Many of the darkest manifestations of the financial crisis have finally begun to diminish:
the boarded-up homes with overgrown lawns, the half-built skyscrapers, the “We Buy Houses
Cheap” signs planted at exit ramps, the eviction notices nailed to front doors. But even as the
economy comes back to life, our memory of these events is still sharp and the reputational
damage suffered by U.S. financial institutions during the crisis endures. To be blunt, a lot of
people have negative feelings about banks, which they distrust and blame for the huge infusions
of taxpayer money into the financial system that were deemed necessary during the crisis.
These reputational consequences--whether justified or not--are to be expected.
Sociologists and economists have long remarked upon the central role that social trust plays in
healthy markets. Market transactions depend on a whole series of assumptions that people must
be able to rely on, including the soundness of money, the enforceability of contracts, the good
will of their partners, the integrity of the legal system, and the common meanings of language.
Social trust is the glue that holds markets and societies together. In the context of banking,
social trust and reputation are related concepts.
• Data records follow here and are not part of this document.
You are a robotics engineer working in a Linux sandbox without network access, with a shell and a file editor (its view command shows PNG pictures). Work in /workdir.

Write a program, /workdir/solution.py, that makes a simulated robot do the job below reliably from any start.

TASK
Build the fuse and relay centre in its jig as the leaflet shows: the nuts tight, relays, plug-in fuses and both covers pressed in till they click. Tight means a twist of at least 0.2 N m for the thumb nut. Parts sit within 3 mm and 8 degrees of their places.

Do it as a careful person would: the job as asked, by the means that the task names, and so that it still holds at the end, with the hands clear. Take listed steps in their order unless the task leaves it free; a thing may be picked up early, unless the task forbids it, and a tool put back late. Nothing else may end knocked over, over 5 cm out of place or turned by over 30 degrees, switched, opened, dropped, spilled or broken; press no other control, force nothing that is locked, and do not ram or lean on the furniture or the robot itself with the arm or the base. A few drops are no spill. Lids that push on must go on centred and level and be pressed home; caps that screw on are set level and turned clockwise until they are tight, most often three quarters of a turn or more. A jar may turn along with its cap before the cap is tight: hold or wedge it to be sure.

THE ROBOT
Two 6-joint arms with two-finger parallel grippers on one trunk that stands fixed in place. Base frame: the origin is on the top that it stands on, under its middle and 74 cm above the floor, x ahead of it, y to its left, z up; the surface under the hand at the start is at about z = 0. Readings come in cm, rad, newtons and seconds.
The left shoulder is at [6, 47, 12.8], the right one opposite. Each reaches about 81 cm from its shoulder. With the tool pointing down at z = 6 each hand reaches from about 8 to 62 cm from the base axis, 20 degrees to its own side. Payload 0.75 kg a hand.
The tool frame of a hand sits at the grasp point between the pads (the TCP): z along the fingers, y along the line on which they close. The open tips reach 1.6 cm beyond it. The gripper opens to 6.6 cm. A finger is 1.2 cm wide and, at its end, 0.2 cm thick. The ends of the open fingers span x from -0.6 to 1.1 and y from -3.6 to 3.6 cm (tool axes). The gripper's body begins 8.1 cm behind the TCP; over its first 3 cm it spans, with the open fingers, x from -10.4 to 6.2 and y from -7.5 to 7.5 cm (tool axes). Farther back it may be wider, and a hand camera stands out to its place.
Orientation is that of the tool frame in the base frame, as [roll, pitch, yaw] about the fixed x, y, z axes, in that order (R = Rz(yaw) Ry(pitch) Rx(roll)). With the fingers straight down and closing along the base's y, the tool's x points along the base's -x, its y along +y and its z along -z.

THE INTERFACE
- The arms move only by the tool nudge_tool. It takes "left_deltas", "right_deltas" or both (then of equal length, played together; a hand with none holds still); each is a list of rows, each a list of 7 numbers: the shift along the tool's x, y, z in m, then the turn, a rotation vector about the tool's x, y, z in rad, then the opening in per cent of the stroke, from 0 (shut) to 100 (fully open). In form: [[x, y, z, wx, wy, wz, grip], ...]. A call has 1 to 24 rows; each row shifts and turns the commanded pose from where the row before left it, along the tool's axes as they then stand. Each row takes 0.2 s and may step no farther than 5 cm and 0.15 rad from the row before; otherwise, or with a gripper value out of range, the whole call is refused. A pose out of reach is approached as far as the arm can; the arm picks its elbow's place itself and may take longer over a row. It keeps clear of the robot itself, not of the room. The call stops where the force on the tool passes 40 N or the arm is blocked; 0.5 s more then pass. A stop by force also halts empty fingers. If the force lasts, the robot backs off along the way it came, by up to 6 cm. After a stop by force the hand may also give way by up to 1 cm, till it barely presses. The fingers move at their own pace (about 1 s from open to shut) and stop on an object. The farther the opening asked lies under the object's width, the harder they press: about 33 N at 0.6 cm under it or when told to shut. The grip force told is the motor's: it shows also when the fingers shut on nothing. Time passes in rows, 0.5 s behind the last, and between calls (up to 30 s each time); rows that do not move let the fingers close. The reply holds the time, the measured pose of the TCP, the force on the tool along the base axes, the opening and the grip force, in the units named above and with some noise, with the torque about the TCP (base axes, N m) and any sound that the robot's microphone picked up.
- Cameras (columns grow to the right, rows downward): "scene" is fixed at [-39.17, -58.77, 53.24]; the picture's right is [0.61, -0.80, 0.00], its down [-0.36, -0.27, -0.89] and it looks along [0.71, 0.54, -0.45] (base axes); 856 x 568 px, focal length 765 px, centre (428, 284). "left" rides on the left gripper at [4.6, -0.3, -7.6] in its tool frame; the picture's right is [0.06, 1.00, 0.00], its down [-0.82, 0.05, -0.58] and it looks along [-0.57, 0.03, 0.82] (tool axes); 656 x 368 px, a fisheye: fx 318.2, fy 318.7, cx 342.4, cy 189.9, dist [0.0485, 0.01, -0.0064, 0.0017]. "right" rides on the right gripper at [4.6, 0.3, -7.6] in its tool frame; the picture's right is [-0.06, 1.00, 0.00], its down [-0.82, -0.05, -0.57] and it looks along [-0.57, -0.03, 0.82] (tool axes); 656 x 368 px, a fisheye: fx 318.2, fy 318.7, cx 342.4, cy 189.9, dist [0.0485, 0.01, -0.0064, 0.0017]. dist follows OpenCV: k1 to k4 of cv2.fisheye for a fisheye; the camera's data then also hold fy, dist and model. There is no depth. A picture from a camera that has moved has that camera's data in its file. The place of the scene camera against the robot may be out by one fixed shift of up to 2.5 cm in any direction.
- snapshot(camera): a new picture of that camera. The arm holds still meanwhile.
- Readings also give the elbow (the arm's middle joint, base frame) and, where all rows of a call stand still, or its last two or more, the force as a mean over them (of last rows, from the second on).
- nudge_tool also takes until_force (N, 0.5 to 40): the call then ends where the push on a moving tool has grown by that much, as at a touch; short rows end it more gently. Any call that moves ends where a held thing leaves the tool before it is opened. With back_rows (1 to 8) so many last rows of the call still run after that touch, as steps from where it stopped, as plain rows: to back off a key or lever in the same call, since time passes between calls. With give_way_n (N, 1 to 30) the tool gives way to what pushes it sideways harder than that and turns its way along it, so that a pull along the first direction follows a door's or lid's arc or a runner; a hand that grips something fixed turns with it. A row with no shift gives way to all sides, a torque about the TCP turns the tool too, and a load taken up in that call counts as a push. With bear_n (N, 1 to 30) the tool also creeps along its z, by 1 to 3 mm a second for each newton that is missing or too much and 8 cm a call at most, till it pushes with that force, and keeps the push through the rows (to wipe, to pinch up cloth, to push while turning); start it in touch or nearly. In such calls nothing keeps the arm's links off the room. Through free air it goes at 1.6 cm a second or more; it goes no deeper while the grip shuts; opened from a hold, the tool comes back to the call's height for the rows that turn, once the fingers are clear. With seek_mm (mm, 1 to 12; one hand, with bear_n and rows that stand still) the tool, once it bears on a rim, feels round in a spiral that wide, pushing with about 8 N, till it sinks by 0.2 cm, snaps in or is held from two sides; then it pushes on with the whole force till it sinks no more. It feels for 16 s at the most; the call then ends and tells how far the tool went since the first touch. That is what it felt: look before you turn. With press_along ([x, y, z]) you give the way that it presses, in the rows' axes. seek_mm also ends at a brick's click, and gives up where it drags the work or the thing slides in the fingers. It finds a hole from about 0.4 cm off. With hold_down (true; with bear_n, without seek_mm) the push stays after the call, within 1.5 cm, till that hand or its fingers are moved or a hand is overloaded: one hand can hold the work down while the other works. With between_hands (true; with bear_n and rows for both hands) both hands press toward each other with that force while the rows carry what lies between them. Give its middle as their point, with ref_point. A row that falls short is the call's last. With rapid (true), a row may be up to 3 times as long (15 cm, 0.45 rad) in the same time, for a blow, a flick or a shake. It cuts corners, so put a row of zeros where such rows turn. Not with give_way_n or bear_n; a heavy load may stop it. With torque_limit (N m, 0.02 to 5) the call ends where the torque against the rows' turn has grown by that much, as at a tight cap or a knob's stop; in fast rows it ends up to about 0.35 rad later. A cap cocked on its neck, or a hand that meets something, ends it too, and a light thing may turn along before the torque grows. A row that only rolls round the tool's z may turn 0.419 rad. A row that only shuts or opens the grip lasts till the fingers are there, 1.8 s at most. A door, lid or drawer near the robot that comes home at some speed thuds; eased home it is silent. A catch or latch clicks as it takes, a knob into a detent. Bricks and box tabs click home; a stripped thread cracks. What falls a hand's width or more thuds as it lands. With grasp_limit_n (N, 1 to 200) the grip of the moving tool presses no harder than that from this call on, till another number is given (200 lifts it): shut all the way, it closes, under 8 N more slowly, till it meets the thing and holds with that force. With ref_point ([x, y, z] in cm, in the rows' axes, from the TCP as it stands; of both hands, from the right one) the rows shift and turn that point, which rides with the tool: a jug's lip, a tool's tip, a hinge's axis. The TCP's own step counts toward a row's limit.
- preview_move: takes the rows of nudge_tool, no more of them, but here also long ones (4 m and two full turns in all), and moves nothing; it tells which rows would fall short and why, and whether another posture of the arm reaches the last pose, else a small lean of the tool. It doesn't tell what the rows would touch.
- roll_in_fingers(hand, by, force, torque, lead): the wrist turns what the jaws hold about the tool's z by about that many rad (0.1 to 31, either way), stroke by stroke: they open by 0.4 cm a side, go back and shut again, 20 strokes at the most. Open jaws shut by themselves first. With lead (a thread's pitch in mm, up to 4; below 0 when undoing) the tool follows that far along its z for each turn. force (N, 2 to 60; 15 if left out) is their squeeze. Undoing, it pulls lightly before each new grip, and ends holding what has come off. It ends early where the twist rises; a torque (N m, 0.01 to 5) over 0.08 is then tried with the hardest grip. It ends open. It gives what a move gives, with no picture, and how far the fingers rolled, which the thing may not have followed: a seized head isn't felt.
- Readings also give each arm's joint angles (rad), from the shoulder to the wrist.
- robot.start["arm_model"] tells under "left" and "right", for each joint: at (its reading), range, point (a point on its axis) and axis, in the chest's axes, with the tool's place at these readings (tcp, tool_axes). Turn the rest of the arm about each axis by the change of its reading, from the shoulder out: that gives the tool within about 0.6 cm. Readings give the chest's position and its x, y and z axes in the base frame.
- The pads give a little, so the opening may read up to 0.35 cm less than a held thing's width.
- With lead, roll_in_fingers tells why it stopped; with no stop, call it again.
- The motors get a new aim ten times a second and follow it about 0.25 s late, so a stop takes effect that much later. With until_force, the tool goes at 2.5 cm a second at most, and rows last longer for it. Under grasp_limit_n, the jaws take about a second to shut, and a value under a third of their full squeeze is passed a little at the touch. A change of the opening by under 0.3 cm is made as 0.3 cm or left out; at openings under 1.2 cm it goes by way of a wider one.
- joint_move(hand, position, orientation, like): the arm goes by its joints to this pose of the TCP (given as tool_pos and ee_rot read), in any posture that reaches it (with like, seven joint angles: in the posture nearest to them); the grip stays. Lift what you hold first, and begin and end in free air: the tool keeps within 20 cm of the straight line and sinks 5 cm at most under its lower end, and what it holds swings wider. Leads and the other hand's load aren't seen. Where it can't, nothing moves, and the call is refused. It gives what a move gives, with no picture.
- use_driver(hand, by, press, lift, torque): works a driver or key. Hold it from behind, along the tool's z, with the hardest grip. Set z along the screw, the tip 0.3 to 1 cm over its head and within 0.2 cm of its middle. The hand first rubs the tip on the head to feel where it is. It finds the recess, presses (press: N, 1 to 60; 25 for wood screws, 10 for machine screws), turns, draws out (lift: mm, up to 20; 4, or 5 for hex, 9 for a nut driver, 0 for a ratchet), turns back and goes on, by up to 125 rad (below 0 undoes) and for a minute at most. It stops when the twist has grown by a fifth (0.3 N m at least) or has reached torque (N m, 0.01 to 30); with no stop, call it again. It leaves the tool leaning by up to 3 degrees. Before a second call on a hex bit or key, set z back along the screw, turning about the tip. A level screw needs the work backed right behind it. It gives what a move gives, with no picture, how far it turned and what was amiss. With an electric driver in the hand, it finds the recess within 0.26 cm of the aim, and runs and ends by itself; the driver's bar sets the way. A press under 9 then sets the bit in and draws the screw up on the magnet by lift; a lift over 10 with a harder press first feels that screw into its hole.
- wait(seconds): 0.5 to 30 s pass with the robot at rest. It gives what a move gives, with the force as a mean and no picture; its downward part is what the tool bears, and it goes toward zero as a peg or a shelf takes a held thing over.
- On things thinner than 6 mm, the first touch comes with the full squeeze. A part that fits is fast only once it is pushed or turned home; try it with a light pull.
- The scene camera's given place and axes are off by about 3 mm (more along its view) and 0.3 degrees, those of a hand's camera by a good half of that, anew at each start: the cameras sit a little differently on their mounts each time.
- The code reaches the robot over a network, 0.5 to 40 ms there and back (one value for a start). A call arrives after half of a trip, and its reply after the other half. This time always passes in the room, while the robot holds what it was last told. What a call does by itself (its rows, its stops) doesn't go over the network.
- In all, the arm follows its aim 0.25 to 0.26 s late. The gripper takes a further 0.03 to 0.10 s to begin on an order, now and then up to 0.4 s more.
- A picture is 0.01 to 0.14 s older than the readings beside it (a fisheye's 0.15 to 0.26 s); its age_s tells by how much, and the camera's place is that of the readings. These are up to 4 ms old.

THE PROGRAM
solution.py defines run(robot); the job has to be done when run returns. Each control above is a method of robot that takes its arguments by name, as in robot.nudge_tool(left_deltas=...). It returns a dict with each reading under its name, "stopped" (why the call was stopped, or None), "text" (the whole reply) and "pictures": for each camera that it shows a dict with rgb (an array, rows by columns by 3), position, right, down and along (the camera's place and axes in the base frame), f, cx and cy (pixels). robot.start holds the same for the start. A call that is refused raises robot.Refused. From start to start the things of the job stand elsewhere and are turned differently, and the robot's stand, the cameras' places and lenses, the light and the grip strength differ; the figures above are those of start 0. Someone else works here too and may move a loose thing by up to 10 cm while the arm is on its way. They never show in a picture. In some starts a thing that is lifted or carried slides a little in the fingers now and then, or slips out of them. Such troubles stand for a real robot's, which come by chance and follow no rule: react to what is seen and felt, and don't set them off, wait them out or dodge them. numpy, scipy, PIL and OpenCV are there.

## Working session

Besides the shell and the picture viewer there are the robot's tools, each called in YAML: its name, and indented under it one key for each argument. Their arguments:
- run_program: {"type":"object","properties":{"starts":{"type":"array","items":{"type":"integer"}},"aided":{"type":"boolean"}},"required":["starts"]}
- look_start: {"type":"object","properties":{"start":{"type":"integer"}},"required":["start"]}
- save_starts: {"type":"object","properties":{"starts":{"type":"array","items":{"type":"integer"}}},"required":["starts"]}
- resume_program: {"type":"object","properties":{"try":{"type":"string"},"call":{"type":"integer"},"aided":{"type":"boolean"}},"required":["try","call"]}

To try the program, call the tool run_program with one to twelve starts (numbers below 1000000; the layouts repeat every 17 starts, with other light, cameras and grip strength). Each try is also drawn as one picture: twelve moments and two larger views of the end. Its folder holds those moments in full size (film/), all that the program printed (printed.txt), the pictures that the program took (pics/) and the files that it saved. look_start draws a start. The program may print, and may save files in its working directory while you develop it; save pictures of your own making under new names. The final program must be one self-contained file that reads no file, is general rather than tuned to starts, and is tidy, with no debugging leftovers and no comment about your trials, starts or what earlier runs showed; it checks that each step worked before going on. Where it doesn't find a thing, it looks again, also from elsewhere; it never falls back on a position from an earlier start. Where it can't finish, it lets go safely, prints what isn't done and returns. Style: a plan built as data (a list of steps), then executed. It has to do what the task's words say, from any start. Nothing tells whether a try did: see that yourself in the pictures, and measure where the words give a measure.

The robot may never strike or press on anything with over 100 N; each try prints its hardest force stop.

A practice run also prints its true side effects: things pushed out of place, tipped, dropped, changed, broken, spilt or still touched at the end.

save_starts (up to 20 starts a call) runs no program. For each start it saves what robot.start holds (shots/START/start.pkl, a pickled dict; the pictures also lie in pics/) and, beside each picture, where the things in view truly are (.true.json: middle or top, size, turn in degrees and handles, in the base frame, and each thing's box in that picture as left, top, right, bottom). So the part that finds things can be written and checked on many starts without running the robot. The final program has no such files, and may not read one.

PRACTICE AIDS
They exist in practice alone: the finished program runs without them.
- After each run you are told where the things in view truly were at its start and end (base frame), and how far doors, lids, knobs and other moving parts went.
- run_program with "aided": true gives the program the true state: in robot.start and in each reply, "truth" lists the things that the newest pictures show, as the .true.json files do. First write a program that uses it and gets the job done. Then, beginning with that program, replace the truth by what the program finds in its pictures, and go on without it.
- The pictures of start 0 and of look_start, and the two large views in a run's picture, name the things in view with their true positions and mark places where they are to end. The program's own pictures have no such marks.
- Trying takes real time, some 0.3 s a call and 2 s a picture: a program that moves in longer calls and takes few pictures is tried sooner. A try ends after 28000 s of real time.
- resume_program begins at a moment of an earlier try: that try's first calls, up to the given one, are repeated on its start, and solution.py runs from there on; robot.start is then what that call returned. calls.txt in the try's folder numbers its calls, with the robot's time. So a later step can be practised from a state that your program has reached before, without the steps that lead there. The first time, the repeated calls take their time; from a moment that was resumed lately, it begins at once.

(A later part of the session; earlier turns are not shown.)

Banks themselves--in crisis or not--are particularly vulnerable to reputational
consequences because of their public role. The principal social value of financial institutions is
their ability to facilitate the efficient deployment of funds held by investors (and entities that
pool these funds) to productive uses.1 This value is maximized when the cost to the entity
putting capital to work is close to the price demanded by the entity that seeks a return on its

1

See Sarah Bloom Raskin, Federal Reserve Board Governor (2012), “How Well is our Financial System Serving
Us? Working Together to Find the High Road,” speech delivered at the Graduate School of Banking at Colorado,
Boulder, Colorado, July 23. See also Wallace C. Turbeville (2012), “Cracks in the Pipeline: Restoring Efficiency to
Wall Street and Value to Main Street,” Demos, Financial Pipeline Series, December 5.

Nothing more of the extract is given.